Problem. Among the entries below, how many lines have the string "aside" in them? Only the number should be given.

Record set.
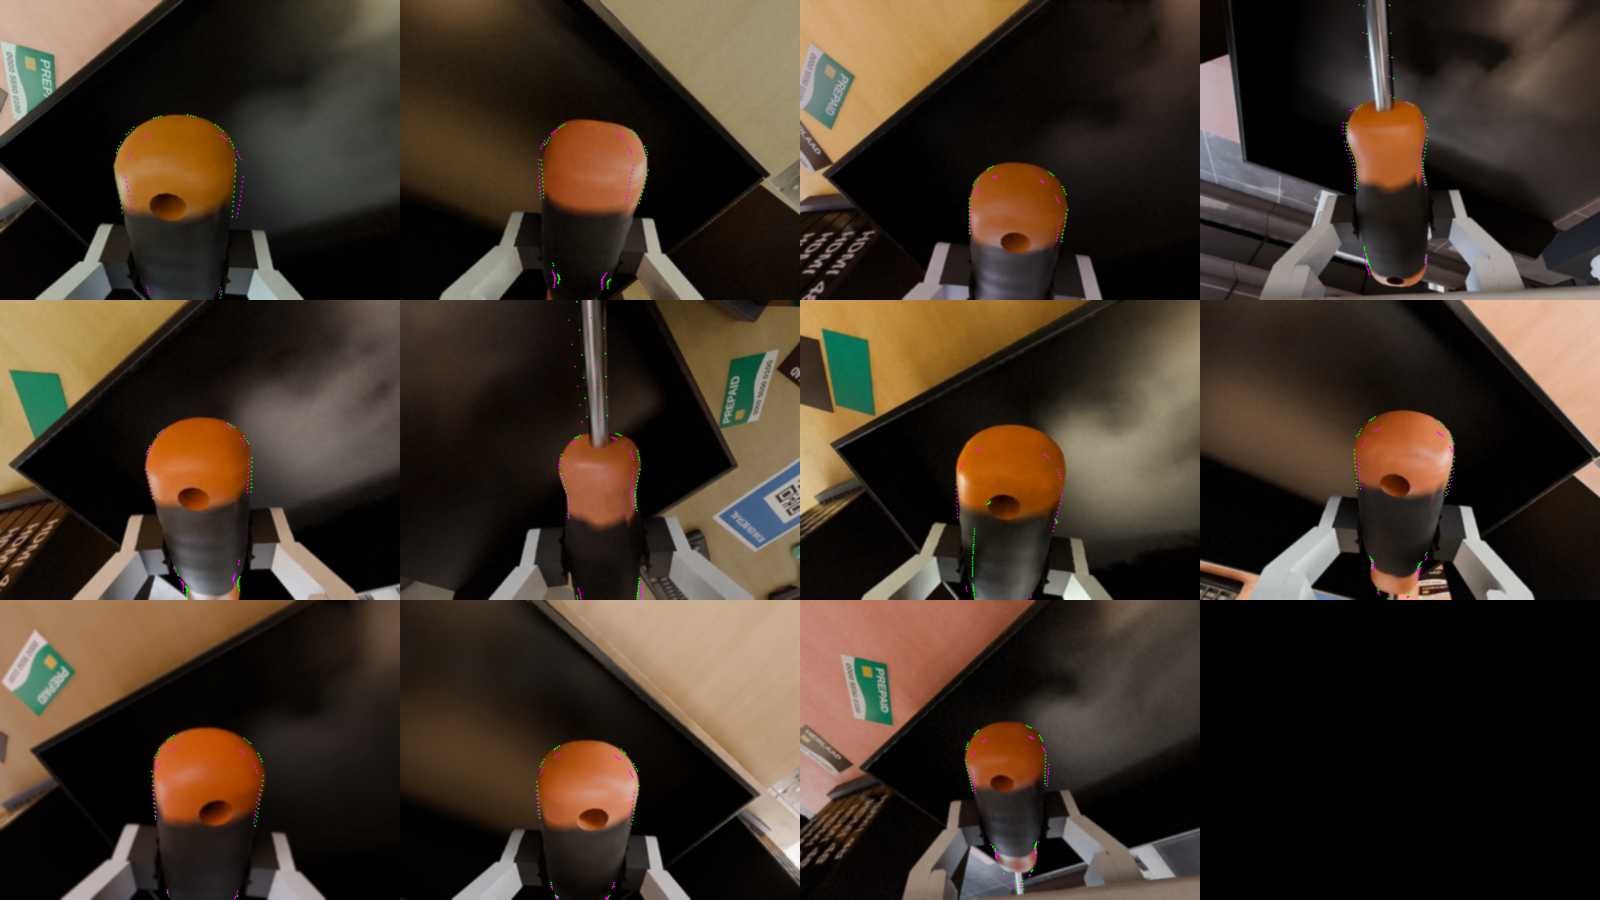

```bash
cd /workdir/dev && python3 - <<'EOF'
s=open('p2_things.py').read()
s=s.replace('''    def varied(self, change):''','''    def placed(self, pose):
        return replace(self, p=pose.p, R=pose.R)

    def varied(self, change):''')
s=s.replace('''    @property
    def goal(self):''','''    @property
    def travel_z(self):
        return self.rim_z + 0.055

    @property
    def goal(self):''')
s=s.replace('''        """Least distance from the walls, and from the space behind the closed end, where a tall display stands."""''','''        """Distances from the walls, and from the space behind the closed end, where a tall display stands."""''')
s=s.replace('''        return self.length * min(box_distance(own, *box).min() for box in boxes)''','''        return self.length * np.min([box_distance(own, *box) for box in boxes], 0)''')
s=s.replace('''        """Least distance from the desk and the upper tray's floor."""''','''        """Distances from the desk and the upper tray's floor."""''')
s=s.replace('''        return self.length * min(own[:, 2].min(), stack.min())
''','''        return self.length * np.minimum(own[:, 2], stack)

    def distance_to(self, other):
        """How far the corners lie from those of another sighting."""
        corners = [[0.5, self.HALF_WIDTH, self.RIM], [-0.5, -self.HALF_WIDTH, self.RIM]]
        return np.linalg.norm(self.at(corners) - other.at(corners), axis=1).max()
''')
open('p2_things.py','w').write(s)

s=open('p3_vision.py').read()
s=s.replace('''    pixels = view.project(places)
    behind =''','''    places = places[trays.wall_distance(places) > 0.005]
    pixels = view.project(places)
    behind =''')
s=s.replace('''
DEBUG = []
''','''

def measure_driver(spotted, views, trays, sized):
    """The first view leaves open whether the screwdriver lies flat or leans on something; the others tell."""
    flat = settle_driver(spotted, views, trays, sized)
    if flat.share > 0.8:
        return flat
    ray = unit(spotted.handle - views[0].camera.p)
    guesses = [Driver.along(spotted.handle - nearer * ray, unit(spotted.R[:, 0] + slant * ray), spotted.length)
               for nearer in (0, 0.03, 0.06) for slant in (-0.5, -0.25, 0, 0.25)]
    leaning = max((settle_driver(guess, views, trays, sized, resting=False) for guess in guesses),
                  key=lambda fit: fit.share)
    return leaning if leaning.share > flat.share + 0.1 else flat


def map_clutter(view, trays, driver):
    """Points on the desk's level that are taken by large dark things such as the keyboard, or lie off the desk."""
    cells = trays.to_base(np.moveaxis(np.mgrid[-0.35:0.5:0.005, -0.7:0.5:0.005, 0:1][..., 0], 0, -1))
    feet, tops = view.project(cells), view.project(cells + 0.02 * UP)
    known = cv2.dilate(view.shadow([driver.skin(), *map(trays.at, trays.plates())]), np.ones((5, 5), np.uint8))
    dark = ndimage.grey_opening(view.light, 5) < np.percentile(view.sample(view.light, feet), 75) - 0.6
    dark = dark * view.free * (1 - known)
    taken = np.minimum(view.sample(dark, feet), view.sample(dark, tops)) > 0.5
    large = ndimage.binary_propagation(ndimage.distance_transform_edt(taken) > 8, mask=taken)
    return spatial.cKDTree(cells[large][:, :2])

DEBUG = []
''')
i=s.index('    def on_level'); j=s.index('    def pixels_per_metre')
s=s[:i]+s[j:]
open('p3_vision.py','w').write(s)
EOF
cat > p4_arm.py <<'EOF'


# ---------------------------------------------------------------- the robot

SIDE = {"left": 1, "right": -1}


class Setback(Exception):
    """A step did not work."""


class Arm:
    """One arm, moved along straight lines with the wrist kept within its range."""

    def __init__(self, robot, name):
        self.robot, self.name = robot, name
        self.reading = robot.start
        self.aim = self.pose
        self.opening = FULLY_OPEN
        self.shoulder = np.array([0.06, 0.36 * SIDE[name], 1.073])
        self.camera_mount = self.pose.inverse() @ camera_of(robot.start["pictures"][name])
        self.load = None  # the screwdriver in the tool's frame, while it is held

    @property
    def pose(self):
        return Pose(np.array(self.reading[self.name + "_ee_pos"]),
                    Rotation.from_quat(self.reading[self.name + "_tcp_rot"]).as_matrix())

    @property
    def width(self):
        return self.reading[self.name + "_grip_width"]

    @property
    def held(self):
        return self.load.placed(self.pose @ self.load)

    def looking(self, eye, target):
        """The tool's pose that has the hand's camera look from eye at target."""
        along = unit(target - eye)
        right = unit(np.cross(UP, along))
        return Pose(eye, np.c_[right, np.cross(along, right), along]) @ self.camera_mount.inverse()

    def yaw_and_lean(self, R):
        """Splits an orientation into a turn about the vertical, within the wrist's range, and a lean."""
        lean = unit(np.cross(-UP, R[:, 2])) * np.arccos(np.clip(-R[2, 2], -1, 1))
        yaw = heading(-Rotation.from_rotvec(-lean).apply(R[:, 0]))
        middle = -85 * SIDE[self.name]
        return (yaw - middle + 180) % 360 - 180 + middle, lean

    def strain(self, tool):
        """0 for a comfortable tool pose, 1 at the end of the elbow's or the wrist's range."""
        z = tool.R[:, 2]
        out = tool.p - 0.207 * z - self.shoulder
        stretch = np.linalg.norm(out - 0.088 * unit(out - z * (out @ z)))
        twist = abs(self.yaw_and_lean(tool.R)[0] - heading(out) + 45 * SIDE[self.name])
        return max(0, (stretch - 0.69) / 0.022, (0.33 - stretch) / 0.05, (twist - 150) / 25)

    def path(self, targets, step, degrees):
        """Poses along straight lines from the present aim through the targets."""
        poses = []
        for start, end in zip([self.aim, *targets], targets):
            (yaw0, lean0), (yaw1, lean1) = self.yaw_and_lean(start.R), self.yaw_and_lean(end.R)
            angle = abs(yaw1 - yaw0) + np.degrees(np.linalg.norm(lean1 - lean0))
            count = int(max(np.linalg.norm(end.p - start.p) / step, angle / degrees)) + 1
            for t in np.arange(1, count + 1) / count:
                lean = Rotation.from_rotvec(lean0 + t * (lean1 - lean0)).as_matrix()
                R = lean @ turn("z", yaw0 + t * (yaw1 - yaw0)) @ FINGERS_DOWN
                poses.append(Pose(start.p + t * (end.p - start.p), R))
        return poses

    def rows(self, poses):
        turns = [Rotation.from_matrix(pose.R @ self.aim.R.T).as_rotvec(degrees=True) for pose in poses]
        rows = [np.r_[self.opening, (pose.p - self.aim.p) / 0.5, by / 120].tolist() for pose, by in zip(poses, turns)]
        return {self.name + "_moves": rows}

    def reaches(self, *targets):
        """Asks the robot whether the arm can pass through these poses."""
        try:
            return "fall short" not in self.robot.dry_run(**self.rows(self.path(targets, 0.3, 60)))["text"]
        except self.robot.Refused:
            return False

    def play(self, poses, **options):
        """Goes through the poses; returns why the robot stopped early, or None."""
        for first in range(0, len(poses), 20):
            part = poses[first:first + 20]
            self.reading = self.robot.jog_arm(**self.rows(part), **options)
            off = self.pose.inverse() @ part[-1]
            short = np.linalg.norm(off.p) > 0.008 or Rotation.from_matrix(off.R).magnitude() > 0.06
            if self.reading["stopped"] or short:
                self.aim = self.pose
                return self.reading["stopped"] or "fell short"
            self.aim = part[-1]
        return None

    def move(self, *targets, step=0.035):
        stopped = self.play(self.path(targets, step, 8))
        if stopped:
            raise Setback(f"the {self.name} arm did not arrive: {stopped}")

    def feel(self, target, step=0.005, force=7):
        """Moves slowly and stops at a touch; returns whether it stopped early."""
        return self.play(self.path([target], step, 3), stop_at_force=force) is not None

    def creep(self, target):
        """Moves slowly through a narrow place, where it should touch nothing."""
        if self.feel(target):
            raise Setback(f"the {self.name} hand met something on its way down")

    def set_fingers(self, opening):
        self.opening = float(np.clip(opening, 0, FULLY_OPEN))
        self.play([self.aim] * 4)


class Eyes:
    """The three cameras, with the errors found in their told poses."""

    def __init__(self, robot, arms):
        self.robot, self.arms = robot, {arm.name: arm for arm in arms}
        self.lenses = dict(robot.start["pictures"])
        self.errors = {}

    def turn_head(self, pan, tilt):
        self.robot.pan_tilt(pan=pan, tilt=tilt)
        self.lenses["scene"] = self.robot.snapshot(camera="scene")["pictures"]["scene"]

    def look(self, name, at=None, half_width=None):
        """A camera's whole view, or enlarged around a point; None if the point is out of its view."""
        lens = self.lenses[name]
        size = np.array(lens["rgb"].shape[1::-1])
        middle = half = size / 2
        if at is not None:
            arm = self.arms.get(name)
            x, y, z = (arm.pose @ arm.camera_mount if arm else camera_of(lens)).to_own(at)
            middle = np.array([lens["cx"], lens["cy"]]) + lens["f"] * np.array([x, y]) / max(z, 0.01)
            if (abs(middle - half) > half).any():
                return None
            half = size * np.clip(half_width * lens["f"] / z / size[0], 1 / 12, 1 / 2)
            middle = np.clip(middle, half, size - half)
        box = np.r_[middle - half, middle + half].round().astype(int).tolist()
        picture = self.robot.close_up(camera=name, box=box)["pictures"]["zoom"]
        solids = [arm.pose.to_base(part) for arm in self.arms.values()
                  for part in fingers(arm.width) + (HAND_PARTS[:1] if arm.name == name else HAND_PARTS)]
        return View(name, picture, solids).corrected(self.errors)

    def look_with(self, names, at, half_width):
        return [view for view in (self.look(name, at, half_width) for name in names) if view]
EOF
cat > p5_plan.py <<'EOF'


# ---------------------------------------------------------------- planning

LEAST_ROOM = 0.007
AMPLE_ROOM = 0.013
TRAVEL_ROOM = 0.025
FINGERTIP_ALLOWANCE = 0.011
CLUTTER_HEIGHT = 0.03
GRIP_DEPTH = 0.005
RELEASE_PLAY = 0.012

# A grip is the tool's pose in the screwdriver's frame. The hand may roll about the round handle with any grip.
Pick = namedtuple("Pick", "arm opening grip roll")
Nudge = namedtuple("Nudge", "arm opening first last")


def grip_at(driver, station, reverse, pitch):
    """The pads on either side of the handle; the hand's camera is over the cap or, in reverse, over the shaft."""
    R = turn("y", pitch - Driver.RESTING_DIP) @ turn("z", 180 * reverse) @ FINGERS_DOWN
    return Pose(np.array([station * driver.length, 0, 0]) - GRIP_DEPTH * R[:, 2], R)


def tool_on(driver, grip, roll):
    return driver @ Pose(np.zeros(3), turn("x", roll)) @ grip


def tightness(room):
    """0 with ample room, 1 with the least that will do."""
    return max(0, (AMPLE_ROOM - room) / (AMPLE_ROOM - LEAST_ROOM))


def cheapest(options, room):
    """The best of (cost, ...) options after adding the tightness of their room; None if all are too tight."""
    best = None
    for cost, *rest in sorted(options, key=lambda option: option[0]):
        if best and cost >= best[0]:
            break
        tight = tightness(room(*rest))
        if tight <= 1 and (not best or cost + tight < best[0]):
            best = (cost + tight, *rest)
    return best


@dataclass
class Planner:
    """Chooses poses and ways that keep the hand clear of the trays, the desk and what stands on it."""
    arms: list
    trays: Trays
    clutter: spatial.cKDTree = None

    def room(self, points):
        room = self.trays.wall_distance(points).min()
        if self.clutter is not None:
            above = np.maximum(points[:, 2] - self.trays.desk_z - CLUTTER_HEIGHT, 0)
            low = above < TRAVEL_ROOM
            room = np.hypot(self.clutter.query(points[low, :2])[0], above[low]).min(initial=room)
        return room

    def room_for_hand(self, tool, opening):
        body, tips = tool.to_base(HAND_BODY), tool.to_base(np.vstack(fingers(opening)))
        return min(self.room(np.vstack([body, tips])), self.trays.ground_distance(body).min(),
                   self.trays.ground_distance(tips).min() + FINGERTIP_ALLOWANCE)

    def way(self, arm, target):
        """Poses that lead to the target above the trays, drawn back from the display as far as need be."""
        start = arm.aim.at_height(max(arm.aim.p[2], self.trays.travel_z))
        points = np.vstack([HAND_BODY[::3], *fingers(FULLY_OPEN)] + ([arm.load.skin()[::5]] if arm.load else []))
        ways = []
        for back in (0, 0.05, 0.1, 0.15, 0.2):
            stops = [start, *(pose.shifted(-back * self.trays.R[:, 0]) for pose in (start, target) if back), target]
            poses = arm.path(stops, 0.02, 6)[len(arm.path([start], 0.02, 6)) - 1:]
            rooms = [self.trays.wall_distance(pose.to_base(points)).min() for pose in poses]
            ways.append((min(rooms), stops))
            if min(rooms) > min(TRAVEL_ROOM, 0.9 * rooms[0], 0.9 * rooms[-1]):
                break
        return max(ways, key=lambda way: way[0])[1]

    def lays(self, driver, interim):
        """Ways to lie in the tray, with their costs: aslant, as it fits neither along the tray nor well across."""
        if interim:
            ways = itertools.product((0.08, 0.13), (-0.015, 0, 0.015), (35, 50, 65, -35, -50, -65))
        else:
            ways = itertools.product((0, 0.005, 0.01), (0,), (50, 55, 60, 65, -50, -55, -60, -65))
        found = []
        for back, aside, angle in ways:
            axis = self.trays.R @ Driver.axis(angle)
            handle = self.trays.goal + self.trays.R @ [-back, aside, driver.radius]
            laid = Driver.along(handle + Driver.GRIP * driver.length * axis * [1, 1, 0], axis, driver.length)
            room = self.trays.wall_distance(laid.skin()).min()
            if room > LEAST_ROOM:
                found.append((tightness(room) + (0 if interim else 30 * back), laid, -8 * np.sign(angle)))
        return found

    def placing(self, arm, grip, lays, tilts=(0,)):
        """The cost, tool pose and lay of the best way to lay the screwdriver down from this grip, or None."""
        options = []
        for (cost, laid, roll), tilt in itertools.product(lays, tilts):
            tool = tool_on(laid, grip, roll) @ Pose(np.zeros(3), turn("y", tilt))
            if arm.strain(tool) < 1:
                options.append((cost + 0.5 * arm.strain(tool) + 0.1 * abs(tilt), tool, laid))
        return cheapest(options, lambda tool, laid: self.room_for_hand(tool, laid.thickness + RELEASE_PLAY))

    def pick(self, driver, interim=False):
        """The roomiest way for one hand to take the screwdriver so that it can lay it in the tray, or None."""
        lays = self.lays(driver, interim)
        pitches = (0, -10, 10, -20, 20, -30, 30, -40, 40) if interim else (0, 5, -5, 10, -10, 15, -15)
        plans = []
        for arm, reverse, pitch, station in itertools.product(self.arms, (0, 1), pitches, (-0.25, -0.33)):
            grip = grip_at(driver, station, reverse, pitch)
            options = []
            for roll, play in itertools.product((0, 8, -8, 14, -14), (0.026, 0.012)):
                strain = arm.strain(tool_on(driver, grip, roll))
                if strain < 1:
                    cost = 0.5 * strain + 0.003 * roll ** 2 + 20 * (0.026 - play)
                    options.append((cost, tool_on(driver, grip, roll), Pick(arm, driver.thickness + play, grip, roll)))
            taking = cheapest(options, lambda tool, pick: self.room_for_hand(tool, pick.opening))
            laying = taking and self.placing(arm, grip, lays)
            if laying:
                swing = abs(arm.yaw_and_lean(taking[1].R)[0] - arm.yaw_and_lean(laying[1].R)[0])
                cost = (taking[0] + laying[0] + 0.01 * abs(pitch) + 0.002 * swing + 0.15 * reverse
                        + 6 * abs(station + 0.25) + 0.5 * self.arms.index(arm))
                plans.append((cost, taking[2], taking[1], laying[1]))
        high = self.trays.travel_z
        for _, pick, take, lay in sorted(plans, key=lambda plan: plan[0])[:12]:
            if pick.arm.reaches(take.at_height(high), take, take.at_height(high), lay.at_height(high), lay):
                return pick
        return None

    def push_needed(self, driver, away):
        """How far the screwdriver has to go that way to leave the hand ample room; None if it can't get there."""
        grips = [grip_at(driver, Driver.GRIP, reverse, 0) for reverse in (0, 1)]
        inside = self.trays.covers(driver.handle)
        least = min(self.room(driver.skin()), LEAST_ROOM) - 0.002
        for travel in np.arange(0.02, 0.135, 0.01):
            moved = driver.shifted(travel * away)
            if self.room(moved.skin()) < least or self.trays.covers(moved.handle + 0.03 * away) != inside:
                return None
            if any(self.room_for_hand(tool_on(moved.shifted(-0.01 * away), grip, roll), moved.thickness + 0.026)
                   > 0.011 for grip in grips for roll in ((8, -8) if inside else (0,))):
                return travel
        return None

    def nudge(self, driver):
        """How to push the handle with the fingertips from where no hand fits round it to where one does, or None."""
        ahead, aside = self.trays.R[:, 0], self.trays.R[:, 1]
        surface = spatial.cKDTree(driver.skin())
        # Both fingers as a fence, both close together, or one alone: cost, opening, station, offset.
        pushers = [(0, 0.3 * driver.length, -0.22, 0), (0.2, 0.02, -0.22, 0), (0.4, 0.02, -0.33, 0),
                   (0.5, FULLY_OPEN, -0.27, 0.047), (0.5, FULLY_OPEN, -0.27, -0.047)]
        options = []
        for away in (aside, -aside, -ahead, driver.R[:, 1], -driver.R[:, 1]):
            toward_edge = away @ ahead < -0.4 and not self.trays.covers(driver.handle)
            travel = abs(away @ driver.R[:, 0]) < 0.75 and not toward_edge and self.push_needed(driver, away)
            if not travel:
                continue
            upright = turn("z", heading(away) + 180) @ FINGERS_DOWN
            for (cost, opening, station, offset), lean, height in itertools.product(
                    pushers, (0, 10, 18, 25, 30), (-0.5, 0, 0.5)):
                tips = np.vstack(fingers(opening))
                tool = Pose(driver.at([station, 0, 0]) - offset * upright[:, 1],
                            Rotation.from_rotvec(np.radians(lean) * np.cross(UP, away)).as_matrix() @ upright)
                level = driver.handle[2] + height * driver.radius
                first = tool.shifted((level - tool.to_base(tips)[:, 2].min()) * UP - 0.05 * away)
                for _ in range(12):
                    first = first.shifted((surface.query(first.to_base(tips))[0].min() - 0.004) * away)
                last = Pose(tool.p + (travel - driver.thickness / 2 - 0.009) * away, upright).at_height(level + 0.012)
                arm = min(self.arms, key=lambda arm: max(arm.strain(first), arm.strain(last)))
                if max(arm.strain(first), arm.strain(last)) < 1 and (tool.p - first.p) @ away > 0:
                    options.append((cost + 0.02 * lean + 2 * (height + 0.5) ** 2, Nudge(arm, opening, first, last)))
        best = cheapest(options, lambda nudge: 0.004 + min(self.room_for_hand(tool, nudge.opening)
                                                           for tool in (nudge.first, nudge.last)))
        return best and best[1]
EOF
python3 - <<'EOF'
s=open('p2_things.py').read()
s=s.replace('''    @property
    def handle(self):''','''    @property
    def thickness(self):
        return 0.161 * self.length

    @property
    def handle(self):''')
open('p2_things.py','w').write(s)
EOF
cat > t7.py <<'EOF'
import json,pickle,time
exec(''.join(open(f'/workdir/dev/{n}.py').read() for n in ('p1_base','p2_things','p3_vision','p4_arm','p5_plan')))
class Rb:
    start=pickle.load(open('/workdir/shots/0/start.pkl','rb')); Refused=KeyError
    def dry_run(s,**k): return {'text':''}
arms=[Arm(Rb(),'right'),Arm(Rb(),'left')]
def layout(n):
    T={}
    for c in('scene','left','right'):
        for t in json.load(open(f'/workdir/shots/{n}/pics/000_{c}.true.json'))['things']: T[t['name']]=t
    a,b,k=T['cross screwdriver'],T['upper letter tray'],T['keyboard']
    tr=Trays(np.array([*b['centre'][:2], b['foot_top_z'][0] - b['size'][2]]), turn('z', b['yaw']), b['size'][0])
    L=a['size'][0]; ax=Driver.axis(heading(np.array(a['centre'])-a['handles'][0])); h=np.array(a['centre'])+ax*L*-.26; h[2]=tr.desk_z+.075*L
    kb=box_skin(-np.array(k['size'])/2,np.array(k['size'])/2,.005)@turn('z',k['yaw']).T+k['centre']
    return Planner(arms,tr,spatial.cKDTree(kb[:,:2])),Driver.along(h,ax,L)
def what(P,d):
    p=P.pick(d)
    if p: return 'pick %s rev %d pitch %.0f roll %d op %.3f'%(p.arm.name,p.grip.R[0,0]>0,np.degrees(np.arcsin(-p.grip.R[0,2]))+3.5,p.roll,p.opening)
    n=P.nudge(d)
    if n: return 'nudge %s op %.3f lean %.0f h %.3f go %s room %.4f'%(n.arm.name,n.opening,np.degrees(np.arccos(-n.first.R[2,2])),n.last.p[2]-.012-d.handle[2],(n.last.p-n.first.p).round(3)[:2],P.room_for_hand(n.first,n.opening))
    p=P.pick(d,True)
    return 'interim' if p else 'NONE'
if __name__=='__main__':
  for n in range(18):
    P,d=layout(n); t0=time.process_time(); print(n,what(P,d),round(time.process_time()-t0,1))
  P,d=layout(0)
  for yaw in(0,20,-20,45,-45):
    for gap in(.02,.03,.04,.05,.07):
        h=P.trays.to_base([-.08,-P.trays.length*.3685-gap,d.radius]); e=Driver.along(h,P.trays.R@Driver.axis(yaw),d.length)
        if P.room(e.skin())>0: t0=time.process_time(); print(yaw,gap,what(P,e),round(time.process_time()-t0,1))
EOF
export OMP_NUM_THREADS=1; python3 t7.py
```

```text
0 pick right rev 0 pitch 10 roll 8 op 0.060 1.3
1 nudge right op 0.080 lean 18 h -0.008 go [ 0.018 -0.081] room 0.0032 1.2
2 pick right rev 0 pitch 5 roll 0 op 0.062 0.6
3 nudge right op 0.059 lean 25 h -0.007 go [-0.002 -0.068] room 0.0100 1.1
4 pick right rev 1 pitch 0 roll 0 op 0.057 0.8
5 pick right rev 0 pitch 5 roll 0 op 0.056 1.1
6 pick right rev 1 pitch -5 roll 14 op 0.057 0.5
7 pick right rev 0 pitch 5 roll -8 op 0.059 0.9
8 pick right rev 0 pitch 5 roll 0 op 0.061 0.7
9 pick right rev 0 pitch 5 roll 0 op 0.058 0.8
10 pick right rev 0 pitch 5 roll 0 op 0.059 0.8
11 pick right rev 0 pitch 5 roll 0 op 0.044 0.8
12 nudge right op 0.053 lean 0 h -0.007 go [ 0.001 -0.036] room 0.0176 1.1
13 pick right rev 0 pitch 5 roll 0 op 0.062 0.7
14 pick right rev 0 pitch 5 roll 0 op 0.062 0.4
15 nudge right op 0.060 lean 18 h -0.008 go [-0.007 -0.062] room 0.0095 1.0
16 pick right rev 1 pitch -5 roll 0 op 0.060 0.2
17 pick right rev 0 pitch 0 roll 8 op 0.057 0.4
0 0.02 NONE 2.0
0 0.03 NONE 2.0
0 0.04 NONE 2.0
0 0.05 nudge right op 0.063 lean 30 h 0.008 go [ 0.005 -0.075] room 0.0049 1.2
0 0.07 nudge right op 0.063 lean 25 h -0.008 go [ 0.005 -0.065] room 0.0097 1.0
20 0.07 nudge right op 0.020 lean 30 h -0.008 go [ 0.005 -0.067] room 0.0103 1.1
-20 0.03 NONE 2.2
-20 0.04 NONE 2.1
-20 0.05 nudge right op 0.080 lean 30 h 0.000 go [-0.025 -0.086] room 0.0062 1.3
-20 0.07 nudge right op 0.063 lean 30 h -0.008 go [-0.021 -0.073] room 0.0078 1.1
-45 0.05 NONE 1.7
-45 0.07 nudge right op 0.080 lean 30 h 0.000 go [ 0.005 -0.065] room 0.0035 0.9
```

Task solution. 4